Among the many projects he has worked on are the extension to town of Faversham, in Kent, on land owned by the Duchy of Cornwall, the formal gardens at the Victoria and Albert (V&A) Museum in London and at Shawford Park in Hampshire, as well as a number of projects overseas.
He tells Anna that far from a frustration, the time it takes for a project to reach maturity is one of joys of the work he does. “The idea of an end point is something you have to abandon quite quickly with the landscape,” he says.
“What I really enjoy is the first idea and watching things evolve in ways you never expected. The fluidity and flexibility of that process and never seeing an end point is particularly thrilling.”

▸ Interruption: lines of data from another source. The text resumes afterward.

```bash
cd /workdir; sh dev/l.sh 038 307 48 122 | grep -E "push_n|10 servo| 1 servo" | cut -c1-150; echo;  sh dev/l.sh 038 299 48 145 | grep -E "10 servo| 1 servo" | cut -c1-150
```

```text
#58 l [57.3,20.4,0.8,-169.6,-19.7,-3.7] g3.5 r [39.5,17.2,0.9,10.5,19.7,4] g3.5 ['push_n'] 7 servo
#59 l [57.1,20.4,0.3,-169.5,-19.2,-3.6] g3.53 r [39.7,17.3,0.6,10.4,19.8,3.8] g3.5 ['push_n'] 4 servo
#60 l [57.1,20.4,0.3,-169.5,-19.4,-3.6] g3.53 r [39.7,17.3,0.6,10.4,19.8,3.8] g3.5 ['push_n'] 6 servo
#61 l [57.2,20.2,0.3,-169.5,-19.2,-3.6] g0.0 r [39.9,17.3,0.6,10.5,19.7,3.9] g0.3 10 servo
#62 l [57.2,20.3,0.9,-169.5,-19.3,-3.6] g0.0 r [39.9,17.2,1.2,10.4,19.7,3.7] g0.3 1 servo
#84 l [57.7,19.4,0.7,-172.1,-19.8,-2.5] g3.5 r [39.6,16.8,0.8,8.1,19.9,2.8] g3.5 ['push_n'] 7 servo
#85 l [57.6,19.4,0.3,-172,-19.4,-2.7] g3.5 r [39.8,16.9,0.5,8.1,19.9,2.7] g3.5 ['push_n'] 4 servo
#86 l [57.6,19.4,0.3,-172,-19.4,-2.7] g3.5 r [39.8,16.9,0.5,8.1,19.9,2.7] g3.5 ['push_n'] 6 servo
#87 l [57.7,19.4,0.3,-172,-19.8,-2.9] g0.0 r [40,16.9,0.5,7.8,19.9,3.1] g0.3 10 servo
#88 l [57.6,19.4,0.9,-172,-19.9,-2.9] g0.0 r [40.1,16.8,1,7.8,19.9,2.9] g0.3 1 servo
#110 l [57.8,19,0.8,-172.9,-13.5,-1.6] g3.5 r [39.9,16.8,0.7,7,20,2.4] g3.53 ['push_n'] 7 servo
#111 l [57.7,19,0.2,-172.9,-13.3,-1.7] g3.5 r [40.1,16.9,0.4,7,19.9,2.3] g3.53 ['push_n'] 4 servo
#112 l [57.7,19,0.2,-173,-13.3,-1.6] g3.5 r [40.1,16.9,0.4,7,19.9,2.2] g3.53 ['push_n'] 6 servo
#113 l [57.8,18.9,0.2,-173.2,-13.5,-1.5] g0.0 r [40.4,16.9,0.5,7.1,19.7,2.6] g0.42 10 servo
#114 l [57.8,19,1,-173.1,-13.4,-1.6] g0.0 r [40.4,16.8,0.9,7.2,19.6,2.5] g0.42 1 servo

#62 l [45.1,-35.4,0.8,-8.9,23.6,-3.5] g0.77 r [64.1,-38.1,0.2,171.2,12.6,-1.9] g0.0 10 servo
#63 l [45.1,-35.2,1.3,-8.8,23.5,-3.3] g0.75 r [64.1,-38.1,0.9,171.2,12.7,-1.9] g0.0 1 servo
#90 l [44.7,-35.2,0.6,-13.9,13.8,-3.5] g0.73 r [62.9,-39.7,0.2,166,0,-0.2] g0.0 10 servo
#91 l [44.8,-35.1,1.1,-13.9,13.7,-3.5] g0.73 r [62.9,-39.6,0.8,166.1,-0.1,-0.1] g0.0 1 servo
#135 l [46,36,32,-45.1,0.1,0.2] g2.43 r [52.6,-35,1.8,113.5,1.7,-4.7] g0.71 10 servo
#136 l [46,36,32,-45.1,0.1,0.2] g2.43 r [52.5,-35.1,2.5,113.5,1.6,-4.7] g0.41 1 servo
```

Engaging and explaining change to communities affected by a project is essential. On one project he proposed removing trees from an area in Hampshire to recreate a water meadow and admits that, initially at least, local people “wanted my blood.”
But when he explained that the proposal was to restore a threatened landscape to provide habitat for wildflowers, the mood at the meeting he was addressing began to change. “By the end of the meeting there was an understanding it was not just about cutting down trees, it was about creating a positive landscape that was richer,” he says.
Kim believes that while a range of challenges for landowners, from mitigating the impact of climate change to tackling the UK’s housing crisis, are significant, the principles of landscape architecture remain constant - particularly when it comes to housebuilding.
“You have to fall back on certain simple principles,” he says, citing soil health, drainage, the prevailing wind direction, the profile of the land, and how new housing can fit into that topography. Issues around energy generation, the use of outside space, and the relationship between the homes and the surrounding countryside must all be considered.
But Kim warns that getting hung up on ‘building beautiful’ can be a mistake. “Building in elegant harmony with the land is most important. Respecting the land, especially the history of the place – that’s crucial.
“Sometimes those basic principles have been muddled with the aesthetics of the buildings or the aesthetics of the planting. Prettiness matters much less than the soil, the aspect, the wind, and the microclimate.
“Getting those right and making it a good place to live from all those aspects – and making it resilient - that’s what really matters. There’s a beauty and an elegance to working with the land which I think, if you get right, allows everything to fall into place.”